Transidentité et féminisme : qui divise ?




D’abord publiée par le Huffington Post, puis republié par Marianne, une tribune a suscité une importante polémique dans le milieu féministe. Et si la question n’était pas avec quelle femme on lutte mais comment lutter ensemble ?

Le 13 février dernier, le site du Huffington Post publiait une tribune titrée « Trans : suffit-il de s’autoproclamer femme pour pouvoir exiger d’être considéré comme telle ? ». Suscitant de vives polémiques, elle sera dépubliée dans la foulée [1]. Le journal Marianne la republiera quelques jours plus tard sur son site, estimant que « le débat est essentiel » [2].

Faisant suite à des collages féministes se référant à la condamnation au bûcher des TERFs (trans exclusive radical feminist), cette tribune a été signée par près de 140 personnalités, dont des féministes de renom comme Christine Delphy, sociologue matérialiste, ou Marguerite Stern, initiatrice des collages contre les féminicides.

De quel débat s’agit-il, au juste ? Pour les signataires de ce texte, la « question trans » diviserait la lutte féministe en réinterrogeant ce qui fait qu’une femme est une femme.

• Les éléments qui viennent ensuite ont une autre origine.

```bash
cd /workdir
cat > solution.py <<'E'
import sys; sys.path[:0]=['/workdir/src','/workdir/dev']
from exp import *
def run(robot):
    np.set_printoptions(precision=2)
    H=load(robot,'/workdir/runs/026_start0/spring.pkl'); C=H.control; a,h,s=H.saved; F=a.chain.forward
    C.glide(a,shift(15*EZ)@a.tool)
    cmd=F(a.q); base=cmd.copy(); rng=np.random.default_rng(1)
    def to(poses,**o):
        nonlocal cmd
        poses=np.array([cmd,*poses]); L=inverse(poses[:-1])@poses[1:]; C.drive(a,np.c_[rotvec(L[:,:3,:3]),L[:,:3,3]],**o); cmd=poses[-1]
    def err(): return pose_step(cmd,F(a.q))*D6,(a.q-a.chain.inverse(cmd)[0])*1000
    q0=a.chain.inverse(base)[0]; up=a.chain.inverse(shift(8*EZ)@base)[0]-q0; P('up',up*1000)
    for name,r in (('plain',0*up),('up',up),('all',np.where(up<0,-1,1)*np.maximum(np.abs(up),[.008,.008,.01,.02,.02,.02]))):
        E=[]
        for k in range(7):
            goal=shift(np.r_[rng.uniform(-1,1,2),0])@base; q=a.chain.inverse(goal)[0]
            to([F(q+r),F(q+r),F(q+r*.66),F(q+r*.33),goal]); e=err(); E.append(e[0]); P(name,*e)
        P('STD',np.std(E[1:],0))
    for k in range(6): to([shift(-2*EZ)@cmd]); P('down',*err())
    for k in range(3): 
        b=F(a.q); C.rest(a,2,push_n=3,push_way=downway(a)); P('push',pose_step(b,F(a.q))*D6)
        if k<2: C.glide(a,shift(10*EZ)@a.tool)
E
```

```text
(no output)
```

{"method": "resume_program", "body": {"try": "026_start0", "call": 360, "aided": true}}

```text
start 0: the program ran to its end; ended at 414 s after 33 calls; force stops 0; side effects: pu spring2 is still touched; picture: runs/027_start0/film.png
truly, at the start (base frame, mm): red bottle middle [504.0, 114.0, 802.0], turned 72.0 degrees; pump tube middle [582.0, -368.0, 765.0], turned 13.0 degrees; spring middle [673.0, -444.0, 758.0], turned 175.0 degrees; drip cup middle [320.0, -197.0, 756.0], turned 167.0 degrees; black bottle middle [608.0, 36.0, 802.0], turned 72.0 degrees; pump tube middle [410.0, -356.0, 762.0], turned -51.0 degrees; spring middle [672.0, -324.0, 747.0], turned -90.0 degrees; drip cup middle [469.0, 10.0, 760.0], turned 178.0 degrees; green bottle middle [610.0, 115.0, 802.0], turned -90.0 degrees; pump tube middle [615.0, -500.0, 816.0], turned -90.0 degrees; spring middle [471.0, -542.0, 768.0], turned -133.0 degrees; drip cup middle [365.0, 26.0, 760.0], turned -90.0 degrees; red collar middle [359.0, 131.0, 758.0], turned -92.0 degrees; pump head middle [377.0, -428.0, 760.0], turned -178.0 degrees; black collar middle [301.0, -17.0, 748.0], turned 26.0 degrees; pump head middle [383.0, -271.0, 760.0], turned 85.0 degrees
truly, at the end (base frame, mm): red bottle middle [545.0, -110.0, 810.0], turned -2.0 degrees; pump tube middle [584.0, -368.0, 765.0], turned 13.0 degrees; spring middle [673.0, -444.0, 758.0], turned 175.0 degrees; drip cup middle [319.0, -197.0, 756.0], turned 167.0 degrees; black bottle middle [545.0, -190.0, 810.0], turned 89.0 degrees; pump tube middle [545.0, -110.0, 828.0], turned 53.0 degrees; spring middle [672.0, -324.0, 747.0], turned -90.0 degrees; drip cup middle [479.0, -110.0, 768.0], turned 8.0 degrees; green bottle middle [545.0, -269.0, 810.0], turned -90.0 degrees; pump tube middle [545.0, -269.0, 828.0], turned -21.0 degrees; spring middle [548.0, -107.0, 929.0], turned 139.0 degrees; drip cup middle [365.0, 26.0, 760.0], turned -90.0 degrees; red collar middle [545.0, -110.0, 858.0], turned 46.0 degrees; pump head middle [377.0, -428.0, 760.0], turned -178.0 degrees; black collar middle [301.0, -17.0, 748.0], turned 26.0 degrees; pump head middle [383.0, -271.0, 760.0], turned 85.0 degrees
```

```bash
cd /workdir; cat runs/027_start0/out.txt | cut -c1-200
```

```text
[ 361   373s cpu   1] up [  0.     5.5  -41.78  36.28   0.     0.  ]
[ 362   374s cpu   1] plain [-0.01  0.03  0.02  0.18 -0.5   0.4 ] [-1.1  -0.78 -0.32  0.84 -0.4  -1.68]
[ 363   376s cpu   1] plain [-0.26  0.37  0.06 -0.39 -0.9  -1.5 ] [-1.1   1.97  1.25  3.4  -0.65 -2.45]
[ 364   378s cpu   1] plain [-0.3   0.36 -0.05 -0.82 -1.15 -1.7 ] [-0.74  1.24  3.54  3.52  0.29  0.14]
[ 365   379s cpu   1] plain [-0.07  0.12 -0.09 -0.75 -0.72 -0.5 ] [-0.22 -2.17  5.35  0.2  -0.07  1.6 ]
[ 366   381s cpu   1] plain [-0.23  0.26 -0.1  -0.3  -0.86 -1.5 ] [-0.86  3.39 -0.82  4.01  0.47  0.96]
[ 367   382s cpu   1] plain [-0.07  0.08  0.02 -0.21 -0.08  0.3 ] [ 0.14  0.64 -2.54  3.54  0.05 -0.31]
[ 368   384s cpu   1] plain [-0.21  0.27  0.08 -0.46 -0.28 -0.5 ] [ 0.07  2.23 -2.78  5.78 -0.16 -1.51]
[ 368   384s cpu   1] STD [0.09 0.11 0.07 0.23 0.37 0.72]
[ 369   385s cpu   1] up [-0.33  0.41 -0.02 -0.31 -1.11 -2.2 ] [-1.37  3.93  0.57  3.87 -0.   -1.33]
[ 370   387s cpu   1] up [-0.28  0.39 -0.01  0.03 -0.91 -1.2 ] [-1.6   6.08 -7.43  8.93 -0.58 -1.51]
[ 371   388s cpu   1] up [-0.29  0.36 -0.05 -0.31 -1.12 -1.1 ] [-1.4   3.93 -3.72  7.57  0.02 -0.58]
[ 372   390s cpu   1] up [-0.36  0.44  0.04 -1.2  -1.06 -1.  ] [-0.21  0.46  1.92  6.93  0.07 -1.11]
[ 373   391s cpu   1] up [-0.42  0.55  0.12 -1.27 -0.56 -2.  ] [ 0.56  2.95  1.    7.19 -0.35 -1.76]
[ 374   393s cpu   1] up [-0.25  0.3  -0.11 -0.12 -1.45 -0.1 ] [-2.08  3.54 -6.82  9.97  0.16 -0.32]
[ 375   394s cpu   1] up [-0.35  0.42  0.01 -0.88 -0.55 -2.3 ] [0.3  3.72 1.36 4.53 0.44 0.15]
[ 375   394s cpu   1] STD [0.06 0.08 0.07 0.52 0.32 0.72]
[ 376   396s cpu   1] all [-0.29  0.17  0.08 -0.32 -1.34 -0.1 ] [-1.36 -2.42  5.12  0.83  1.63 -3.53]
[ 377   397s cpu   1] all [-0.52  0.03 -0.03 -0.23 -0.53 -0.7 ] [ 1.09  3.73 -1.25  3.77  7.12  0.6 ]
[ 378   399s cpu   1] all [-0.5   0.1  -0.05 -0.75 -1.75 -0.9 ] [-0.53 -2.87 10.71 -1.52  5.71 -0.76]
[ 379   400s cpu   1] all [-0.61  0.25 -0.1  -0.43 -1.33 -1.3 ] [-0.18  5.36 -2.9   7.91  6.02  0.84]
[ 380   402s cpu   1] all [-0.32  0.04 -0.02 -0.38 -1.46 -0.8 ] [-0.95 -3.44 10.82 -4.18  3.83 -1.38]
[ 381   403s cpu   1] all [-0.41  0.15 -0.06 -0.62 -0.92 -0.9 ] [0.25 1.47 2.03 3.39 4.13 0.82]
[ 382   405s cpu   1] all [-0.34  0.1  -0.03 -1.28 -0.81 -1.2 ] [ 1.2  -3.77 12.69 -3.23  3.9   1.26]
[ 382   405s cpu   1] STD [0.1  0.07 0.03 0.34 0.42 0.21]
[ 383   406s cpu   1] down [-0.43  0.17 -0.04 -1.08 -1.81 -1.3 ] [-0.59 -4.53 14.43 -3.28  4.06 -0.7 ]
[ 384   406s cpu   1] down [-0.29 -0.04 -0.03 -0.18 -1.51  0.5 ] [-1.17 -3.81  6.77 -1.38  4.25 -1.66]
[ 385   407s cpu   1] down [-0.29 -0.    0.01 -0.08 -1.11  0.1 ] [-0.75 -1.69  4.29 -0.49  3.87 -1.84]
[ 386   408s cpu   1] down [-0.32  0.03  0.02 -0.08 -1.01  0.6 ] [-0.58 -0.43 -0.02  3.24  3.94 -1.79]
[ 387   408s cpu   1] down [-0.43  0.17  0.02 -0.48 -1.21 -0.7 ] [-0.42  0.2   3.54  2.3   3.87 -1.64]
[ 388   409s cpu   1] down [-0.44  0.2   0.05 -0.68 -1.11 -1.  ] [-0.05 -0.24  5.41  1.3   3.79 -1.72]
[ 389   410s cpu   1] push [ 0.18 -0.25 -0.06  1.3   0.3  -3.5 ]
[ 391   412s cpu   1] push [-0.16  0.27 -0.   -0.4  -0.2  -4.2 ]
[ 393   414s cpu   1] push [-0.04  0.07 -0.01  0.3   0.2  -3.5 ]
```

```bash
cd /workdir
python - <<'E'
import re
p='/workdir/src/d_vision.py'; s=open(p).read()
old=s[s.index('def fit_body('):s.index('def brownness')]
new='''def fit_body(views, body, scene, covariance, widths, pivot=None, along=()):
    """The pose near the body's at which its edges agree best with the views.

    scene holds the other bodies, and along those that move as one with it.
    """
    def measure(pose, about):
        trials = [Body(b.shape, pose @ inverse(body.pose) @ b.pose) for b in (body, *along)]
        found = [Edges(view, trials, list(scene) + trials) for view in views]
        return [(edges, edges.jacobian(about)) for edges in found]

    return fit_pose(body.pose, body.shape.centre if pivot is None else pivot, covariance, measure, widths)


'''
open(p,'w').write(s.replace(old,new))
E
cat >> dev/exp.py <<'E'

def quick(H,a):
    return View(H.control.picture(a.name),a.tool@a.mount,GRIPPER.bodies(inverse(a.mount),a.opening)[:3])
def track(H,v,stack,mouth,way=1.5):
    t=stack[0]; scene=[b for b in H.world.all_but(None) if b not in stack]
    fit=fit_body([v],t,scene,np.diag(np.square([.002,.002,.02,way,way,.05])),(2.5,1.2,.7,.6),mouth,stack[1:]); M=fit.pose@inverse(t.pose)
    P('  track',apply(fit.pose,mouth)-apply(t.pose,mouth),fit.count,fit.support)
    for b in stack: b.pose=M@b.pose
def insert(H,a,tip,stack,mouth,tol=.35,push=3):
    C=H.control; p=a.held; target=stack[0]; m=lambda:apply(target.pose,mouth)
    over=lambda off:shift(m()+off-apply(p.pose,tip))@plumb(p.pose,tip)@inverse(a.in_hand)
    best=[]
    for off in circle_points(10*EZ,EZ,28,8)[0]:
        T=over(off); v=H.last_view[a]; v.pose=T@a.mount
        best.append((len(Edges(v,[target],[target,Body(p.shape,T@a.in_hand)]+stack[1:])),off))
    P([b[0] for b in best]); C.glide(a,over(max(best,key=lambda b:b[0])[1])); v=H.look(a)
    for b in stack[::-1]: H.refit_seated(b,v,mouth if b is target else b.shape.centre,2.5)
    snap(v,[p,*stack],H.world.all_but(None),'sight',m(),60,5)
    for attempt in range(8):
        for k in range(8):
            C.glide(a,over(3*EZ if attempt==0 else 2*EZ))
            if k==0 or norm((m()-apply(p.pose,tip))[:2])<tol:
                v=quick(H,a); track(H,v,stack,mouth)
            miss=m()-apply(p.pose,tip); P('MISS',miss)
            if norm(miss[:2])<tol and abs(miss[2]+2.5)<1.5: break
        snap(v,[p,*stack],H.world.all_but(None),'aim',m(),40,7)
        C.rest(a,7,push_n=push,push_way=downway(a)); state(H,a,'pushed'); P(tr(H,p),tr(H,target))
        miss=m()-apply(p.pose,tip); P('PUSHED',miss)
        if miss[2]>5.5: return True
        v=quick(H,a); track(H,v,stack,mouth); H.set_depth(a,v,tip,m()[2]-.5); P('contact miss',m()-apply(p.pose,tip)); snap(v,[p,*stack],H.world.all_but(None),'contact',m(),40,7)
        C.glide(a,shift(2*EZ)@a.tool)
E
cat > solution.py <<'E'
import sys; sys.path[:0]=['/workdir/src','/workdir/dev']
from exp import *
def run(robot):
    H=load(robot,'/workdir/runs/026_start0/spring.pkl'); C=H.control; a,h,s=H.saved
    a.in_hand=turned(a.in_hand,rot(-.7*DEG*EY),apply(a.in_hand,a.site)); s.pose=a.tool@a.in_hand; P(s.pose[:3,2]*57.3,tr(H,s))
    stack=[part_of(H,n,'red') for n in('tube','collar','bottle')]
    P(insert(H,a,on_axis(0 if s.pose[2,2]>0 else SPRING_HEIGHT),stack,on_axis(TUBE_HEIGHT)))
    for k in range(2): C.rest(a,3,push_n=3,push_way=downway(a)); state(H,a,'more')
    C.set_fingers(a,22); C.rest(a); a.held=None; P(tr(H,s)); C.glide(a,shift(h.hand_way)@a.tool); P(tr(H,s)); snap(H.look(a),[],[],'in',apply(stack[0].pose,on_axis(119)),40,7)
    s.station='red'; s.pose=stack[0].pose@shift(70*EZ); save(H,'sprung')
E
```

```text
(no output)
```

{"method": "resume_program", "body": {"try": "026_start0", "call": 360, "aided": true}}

À les lire, les femmes trans ne sont femmes que parce qu’elles « s’autoproclament » comme telle. Or nous ne pouvons réduire la « question trans » à une valeur purement déclarative.

Être une femme trans, c’est aussi subir de l’exploitation, de la violence domestique et publique, au titre que nous sommes des femmes. Nier cette réalité, c’est « au mieux » ne pas connaître le sujet, au pire faire preuve de mauvaise foi.

Non, le féminisme matérialiste n’affirme en aucun cas que les femmes « sont tout d’abord des êtres humains femelles [avec] un double chromosome X ». Il est affligeant de voir des femmes comme Christine Delphy signer un texte qui dit l’exact contraire que ce que les féministes matérialistes ont pourtant toujours défendu.

On ne naît pas femme

Du point de vue du féminisme matérialiste, le genre est une caractéristique sociologique, si l’on attribue la « féminité naturelle » au double chromosome X, ce n’est qu’en vertu de croyances sociales définies et contingentes. Les femmes trans sont des femmes, et il est triste de voir une telle tribune nous accuser de diviser une lutte à laquelle, de fait, nous ne faisons que participer au même titre que n’importe quelle femme féministe.

Les incohérences théoriques et l’inégalité des pratiques de luttes ne sauraient être de notre ressort. En tant que femme trans, nous nous indignons contre les « TERFs » [3] uniquement du fait qu’elles nient notre existence avec la même violence que l’on attribue habituellement au traitement des lesbiennes par les hommes cisgenres.

Il n’y a pas de débat à avoir sur « la question trans ». En tant que féministe, ce sont nos pratiques de lutte qui seraient à réinterroger. Mais, ensemble, avec toutes les femmes, quelles qu’elles soient.

Marlène (UCL Lyon) 

[2Marianne, « Trans : suffit-il de s’autoproclamer femme pour pouvoir être considérée comme telle ? », le 17 février 2020.

[3Trans Exclusionary Radical Feminist (Féministes radicales excluant les trans) : Nom donné aux féministes qui ne reconnaissent pas les personnes trans comme étant telles qu’elles peuvent se reconnaître (principalement des femmes).